La pharmacie est scindée en deux marchés. Les médicaments dits « éthiques » délivrés sur ordonnance et supposés plus dangereux. Et ceux en vente libre, nommés « OTC » (over the counter), théoriquement anodins. La publicité des premiers est interdite auprès du grand public.
Cependant, la limite entre ces deux marchés est floue et fluctuante. Les antiinflammatoires ont varié d’éthique à OTC selon leur dosage, il suffisait alors d’aller plus souvent à la pharmacie pour avoir sa dose. L’aspirine, les vasoconstricteurs nasaux ou les laxatifs stimulants sont en vente libre malgré leur dangerosité.
Quant à la barrière publicitaire, elle est franchie allègrement dans les deux sens. Diverses « pressions » sur les médecins ont abouti aux addictions aux benzodiazépines, antidépresseurs et opiacés qui sont un problème majeur de santé publique. Dans l’autre sens, lorsque les médecins sont trop timides pour prescrire un produit coûteux et peu efficace, le marché passe par les associations de patients pour afficher une compassion outrancière.
Ces manœuvres ont bien fonctionné pendant des années : ni prescripteurs, ni patients ne percevaient la trivialité d’un marché ostensiblement dédié au bien de l’humanité souffrante.
Puis la grossièreté de quelques manipulations est apparue aux plus avertis. La migraine devenait la maladie du siècle sur les médias juste avant la sortie d’un nouvel antimigraineux. La publicité interdite pour les médicaments était remplacée par la publicité pour une maladie. Notre radio publique avait ainsi promu la DMLA dont un traitement au prix indécent était proposé pour un bénéfice négligeable. La même radio avait alerté contre les AVC en incitant les citoyens à appeler le SAMU s’ils voyaient une personne avec la bouche tordue dans la rue. J’ignore quel a été l’impact de ces campagnes sur la santé publique. Les défibrillateurs qui ornent nos gares et nos ruelles seront dégradés avant d’avoir sauvé une vie, mais ils contribuent aussi à concrétiser la fragilité de nos vies.

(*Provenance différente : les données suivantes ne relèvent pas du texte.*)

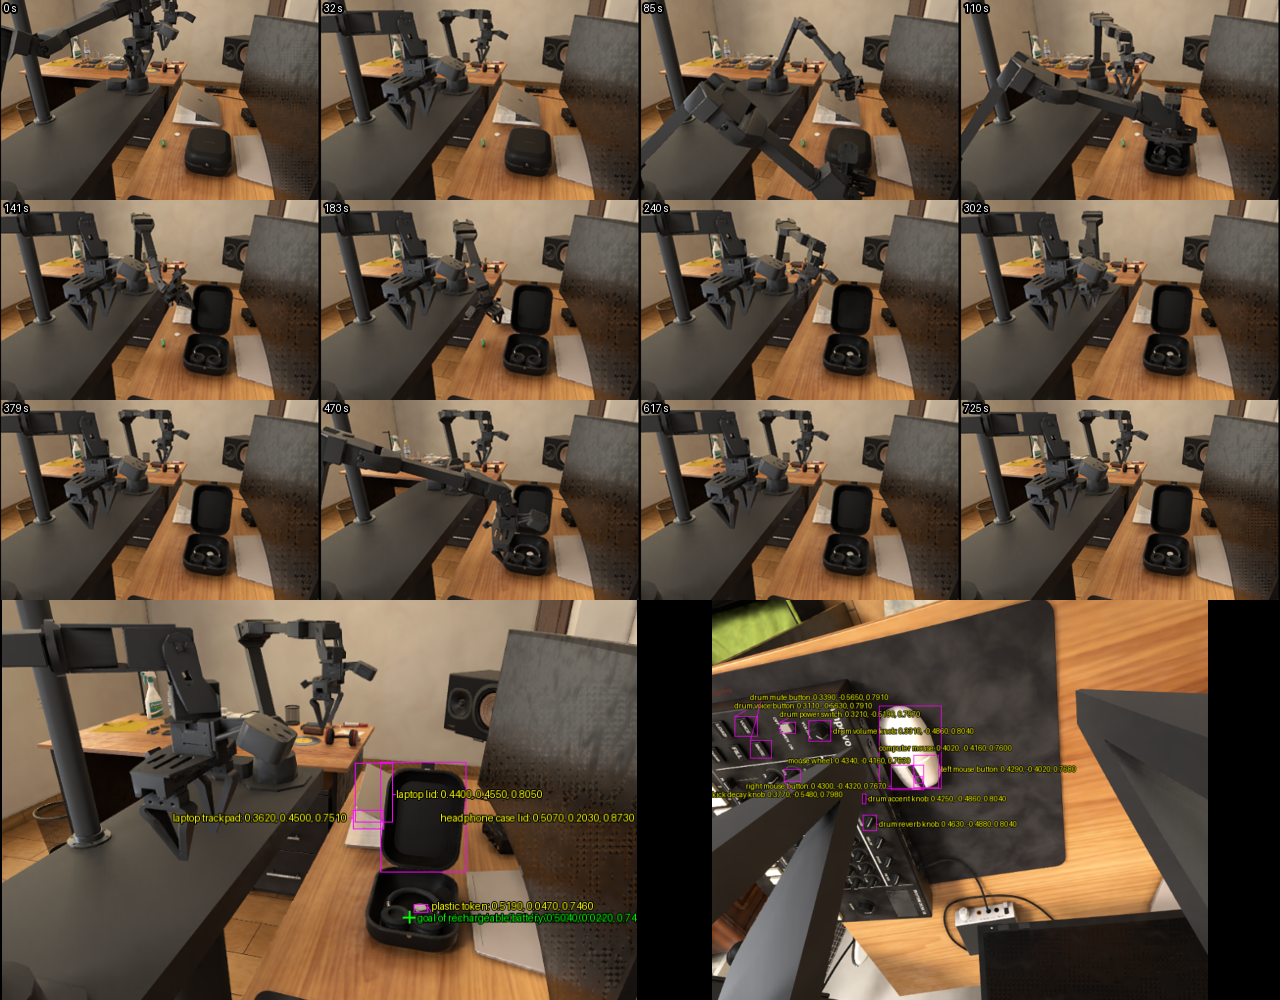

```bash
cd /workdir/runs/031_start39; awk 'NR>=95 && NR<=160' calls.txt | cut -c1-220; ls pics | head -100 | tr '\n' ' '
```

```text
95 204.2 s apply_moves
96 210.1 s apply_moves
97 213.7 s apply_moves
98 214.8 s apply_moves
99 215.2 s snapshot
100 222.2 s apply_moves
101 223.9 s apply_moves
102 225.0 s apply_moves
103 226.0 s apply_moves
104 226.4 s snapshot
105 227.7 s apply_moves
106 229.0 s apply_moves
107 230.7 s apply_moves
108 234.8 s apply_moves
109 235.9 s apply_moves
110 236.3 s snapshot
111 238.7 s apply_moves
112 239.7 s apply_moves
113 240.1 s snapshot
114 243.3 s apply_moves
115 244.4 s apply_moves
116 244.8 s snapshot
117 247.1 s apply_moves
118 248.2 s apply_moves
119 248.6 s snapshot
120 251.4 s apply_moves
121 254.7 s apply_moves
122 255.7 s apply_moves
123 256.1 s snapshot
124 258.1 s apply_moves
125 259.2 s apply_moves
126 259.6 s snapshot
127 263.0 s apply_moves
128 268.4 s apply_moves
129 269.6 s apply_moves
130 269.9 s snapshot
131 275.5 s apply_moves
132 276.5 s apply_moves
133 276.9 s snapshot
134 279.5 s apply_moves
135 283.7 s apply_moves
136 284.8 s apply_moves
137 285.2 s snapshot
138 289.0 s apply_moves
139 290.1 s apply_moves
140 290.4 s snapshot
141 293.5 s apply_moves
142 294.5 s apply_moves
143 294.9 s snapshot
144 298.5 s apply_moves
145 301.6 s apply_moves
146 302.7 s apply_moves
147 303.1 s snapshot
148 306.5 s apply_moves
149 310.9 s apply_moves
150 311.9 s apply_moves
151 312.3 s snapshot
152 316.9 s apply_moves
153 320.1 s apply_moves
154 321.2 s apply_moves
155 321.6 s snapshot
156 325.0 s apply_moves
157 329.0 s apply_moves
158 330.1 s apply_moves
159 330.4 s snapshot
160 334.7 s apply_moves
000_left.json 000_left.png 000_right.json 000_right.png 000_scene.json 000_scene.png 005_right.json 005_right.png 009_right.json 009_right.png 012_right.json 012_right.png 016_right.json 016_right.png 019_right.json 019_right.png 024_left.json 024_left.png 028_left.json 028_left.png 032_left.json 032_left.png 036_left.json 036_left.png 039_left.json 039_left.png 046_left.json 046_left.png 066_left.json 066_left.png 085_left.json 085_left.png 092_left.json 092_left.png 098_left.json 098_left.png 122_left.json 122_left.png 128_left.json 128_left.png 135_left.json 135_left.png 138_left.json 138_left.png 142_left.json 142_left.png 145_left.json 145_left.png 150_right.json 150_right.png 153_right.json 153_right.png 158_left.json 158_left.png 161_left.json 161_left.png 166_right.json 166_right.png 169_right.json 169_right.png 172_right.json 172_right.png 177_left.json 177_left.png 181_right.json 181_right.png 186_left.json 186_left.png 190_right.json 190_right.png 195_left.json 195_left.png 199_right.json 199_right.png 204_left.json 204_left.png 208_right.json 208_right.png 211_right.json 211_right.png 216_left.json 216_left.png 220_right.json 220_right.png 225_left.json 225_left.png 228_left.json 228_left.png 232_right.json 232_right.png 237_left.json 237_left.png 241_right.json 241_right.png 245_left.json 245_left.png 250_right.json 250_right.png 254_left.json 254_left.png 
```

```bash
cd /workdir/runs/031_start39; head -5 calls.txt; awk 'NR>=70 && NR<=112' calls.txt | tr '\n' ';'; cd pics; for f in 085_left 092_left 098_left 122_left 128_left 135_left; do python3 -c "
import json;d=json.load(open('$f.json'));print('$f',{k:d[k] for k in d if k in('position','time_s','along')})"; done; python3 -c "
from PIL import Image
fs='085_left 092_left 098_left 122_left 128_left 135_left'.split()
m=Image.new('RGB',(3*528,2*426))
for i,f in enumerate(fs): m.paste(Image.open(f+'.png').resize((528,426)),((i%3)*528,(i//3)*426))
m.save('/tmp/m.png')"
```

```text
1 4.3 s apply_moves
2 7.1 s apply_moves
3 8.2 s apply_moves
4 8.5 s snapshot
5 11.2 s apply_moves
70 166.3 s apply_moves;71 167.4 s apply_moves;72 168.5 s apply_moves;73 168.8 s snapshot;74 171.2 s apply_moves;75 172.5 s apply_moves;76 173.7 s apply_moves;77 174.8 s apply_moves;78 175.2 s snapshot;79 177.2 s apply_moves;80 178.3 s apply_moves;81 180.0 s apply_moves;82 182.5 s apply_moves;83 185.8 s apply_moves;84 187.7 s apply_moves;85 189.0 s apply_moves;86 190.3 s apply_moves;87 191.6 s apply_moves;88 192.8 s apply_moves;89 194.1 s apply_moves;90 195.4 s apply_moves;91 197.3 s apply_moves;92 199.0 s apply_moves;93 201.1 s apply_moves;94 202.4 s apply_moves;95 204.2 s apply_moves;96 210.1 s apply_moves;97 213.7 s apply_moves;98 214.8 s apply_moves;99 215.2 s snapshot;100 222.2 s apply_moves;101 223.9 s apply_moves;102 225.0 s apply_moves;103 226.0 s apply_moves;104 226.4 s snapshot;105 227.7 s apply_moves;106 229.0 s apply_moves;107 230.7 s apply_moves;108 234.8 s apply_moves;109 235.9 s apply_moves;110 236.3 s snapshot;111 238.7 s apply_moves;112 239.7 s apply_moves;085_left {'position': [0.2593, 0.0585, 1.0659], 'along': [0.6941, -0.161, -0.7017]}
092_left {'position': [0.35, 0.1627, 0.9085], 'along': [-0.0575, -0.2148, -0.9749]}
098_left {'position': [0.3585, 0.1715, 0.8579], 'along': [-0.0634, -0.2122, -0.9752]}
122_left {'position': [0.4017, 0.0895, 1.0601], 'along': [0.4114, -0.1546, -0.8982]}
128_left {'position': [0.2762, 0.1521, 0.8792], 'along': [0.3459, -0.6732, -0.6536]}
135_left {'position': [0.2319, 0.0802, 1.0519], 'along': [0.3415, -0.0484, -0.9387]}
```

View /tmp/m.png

Bien qu’ils soient bénéficiaires de cette médicalisation de la société, certains médecins s’en inquiètent. Ceci conduit le marché à écarter progressivement les praticiens des circuits de la distribution pharmaceutique. J’en ai pris conscience la première fois en 2011 en lisant cet encart sur un prestigieux quotidien :
« Recherche patients en état dépressif. Vous avez plus de 18 ans et moins de 65 ans, vous vous sentez triste, fatigué et déprimé. Vous ne suivez pas ou suivez un traitement antidépresseur qui ne vous convient pas. Si vous ou une personne de votre entourage se sent concerné(e) par les critères ci-dessus contactez le numéro vert suivant […] Nous évaluerons votre possibilité de participation à notre recherche clinique en vue d’une prise en charge thérapeutique. Participez pour que la dépression ne nous résiste plus ! » Garanti verbatim !
Pourquoi s’embarrasser d’hypocrisies éthiques, puisque le producteur peut désormais recruter directement ses consommateurs ?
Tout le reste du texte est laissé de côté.